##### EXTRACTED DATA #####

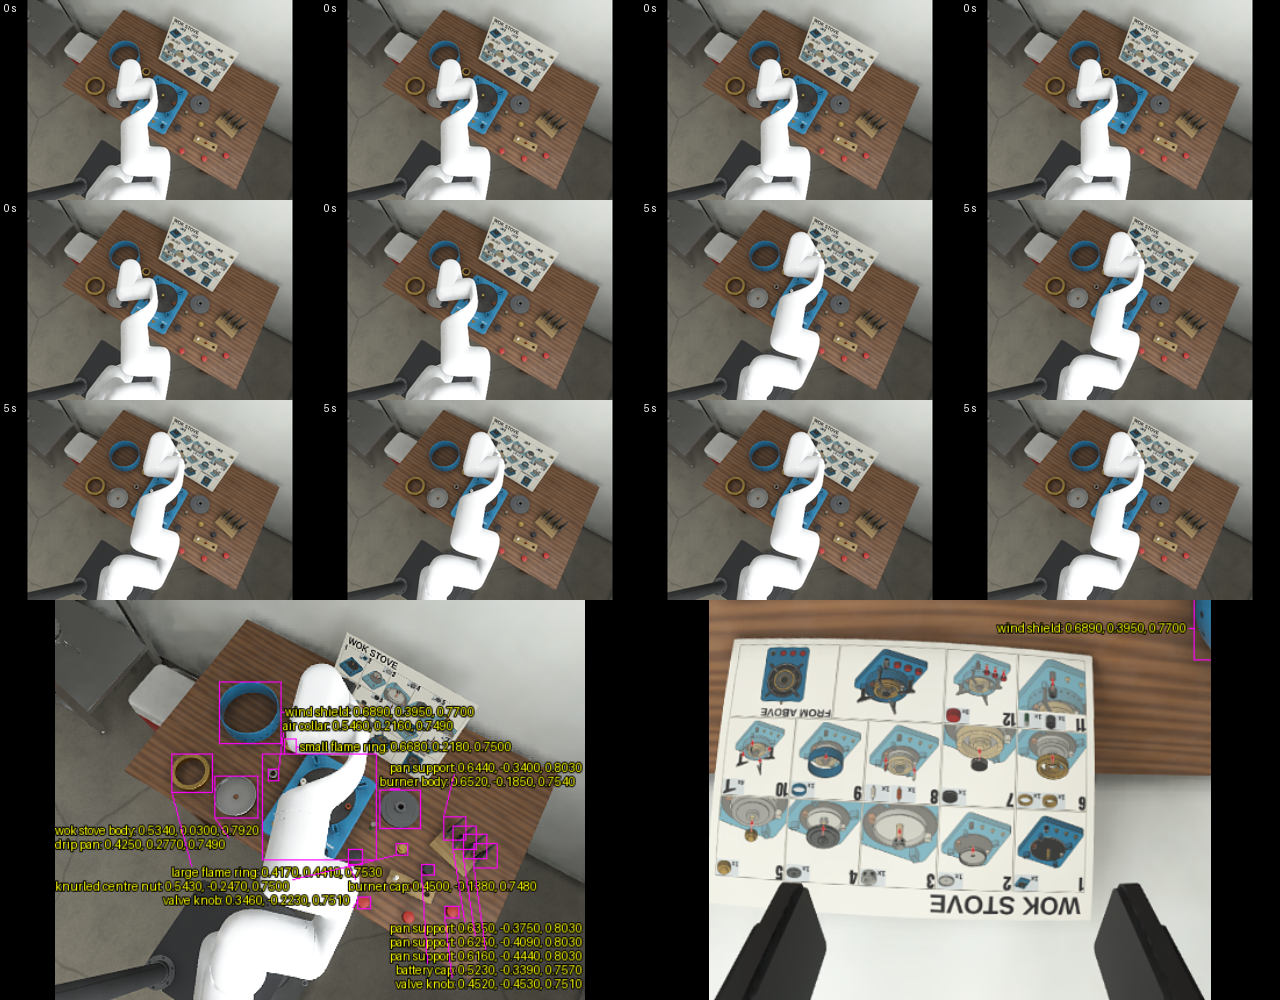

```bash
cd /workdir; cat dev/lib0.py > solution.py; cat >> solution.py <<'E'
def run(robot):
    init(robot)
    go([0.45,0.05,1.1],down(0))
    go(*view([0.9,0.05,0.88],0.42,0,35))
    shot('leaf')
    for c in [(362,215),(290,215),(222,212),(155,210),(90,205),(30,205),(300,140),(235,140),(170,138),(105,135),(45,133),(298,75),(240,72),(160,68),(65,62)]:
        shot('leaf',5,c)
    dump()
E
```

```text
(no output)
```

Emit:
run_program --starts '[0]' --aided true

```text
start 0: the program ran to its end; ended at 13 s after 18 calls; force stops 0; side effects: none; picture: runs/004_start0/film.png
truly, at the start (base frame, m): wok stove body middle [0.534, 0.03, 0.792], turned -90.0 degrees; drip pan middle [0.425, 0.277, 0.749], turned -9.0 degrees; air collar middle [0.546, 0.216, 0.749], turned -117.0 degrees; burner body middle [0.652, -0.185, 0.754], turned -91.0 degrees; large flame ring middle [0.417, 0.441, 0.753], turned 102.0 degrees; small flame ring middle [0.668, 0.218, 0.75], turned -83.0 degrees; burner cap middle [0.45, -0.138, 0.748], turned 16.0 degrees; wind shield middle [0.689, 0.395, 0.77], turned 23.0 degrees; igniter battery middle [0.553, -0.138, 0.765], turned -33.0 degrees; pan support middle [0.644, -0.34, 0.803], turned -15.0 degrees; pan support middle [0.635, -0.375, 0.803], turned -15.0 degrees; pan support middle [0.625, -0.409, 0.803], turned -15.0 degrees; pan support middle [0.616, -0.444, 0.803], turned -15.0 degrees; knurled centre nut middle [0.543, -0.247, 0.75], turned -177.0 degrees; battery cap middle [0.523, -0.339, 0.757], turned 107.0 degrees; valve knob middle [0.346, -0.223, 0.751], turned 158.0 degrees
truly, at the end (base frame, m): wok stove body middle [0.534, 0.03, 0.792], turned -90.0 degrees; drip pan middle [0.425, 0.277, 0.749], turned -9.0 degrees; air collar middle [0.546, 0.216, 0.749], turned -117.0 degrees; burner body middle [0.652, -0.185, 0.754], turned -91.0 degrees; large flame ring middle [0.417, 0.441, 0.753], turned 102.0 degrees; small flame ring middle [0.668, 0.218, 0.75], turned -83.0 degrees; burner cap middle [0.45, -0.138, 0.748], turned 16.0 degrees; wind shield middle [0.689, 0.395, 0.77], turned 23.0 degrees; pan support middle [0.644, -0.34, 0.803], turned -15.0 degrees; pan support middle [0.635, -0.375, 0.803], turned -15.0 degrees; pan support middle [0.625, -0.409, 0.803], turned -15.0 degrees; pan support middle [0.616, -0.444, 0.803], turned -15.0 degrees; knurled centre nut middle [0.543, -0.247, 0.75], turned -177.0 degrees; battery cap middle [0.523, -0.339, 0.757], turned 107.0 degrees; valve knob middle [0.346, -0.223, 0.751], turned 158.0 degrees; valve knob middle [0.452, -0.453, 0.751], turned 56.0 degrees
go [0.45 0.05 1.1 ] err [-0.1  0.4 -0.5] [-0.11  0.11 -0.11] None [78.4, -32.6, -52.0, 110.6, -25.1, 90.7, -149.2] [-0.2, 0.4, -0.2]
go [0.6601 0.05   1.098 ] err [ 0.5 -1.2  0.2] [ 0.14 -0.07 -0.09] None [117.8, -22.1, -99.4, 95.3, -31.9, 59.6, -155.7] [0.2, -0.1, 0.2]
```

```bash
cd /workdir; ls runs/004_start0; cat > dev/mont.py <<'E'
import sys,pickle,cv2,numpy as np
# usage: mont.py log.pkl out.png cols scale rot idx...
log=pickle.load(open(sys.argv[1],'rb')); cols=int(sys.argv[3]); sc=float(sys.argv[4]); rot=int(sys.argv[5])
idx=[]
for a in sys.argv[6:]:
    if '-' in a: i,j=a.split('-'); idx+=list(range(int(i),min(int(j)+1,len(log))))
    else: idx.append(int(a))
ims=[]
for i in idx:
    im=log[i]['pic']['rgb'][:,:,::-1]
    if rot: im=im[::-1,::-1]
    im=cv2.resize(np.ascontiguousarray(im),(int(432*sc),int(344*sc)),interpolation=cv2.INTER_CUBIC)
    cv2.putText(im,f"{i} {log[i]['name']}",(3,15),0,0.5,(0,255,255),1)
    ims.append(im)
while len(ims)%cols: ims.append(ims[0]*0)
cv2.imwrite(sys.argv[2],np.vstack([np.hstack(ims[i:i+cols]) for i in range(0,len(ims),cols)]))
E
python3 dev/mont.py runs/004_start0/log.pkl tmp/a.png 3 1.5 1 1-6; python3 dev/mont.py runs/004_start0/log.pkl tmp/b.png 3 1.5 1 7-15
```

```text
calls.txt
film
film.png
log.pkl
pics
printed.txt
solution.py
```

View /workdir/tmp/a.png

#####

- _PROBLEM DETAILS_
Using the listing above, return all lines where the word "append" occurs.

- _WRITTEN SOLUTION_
    else: idx.append(int(a))
    ims.append(im)
while len(ims)%cols: ims.append(ims[0]*0)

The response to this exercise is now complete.